Japan’s ageing populace is driving huge strides in technology and products


In depopulated rural Japan, a drone flies to a remote farm and drops off a prescription for a bed-ridden patient. A plastic sensor attached to her body monitors her vital signs, which are wirelessly transmitted to a doctor's personal computer. The doctor has sent the drone. Nearby, an elderly farmer wearing a robot harness lifts boxes of potatoes on to a truck. A stroke has weakened the left side of his body but with the machine's help he barely feels the weight of the 14kg boxes.

Japan has long been a repository for science fiction fantasies about technology’s capacity to improve lives, but all of these are real examples.

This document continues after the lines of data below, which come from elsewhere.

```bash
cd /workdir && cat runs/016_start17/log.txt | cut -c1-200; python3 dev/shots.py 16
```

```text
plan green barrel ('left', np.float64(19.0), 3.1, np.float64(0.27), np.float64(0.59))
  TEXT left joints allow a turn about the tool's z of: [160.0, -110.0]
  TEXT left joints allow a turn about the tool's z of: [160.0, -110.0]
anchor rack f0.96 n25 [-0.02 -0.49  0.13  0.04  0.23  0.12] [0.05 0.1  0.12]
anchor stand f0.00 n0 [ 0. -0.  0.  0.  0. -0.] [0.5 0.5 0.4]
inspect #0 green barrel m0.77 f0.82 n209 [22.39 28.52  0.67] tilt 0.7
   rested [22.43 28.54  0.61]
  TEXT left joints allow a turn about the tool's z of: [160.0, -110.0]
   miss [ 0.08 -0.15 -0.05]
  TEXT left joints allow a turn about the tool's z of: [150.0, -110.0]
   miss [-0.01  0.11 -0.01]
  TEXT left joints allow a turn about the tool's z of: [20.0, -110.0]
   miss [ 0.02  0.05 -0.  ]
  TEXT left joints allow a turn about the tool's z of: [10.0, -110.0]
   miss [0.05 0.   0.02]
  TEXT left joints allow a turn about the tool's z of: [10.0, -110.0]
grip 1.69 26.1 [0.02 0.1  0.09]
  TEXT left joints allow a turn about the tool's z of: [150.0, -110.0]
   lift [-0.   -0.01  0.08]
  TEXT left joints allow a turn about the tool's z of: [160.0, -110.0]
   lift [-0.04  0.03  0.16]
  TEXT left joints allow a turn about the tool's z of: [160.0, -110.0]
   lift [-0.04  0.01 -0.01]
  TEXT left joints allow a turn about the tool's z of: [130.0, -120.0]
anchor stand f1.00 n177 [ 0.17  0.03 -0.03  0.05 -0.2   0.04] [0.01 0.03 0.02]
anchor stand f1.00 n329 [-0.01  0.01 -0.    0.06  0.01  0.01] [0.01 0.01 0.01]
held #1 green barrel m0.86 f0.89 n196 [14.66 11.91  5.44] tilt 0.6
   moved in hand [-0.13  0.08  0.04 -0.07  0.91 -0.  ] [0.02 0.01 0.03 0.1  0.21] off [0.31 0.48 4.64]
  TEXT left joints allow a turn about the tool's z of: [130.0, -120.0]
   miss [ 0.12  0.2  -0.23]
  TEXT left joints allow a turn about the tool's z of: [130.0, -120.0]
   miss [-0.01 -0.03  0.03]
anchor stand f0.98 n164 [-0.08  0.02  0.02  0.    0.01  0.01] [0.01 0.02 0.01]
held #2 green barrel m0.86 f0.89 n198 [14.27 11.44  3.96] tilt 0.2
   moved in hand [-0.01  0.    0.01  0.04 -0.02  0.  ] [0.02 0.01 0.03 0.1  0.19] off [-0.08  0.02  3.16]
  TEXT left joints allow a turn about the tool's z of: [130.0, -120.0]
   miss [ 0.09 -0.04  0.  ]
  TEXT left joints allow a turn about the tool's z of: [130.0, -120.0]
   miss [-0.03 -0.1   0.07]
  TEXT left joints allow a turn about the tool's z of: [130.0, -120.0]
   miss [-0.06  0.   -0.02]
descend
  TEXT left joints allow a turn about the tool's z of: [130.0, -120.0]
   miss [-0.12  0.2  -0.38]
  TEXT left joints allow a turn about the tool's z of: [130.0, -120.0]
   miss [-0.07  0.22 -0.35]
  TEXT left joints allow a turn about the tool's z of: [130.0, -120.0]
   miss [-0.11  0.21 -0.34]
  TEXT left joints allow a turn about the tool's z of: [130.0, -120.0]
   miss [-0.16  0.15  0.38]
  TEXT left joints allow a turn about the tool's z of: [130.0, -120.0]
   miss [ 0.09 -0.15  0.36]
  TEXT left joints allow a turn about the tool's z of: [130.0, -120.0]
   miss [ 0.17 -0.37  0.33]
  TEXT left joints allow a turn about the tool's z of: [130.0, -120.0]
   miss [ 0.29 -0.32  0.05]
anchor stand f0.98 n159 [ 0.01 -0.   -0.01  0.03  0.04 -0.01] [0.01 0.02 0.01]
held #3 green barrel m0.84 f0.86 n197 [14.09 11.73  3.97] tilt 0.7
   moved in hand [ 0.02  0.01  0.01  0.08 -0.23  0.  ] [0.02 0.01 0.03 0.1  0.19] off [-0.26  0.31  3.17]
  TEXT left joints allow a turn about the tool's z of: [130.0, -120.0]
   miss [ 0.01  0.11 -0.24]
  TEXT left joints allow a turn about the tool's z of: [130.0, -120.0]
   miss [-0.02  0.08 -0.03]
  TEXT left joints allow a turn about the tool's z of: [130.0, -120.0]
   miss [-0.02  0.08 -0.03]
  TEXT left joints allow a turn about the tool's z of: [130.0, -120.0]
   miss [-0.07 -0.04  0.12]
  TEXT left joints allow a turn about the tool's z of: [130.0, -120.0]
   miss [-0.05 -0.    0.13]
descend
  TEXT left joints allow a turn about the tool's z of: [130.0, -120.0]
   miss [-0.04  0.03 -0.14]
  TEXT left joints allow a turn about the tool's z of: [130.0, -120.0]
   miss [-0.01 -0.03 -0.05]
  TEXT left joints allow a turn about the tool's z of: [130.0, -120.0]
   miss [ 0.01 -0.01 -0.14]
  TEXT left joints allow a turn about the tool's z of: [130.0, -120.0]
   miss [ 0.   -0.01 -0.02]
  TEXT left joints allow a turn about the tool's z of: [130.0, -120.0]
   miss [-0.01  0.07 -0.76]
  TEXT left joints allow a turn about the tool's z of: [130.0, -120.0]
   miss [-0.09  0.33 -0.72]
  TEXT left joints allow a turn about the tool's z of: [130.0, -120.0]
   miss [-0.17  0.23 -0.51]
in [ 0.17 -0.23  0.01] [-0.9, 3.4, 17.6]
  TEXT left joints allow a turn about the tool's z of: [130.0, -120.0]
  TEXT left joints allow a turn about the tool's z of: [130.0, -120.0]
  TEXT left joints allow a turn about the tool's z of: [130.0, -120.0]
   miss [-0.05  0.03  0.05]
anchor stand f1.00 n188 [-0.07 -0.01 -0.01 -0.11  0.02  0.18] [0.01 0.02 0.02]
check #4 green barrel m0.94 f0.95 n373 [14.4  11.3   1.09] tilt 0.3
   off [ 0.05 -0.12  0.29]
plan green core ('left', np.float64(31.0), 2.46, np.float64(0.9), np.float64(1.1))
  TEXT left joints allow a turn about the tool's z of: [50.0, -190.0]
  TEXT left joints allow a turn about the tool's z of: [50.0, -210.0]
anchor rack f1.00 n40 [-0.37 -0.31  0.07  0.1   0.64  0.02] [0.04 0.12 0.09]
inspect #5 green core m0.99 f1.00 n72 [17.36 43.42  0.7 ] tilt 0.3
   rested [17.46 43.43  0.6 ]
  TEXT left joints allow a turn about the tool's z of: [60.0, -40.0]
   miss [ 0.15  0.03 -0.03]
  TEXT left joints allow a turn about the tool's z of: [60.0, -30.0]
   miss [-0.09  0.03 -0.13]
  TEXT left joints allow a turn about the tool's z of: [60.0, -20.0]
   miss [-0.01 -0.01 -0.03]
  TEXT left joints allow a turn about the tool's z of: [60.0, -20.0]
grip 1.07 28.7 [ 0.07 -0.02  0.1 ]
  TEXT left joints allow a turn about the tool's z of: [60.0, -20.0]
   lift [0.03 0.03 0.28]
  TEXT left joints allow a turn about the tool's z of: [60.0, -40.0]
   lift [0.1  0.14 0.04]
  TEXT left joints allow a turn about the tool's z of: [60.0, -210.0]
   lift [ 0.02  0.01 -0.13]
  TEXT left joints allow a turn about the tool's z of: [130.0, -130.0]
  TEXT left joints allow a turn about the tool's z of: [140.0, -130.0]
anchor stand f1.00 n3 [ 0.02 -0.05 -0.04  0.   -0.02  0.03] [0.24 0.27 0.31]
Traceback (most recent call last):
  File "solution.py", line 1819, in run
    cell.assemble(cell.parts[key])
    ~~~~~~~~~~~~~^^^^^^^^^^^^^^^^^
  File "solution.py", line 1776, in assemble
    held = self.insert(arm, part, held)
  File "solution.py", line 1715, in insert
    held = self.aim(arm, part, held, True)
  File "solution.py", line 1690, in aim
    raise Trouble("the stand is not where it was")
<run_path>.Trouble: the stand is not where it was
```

Trading company Mitsui has developed a prototype of a robot suit, with Panasonic, modelled on technology from the movie Aliens. Unmanned aerial vehicles have been used experimentally in Fukushima Prefecture to reach people, many of them elderly, in remote areas. A venture firm affiliated with the University of Tokyo has launched a sensor system that measures heart rate, body temperature, respiration, pulse and other vitals, which can be monitored using a remote internet connection.

Many societies are ageing, from America to China, but Japan has a head start. One in four Japanese are over 65; by 2035, it will be one in three, predicts the government. That makes it the world's laboratory for developing innovative products and services for older people. Some companies have been driven overseas in search of clients. Others, though, have made a virtue out of Japan's demographic challenges.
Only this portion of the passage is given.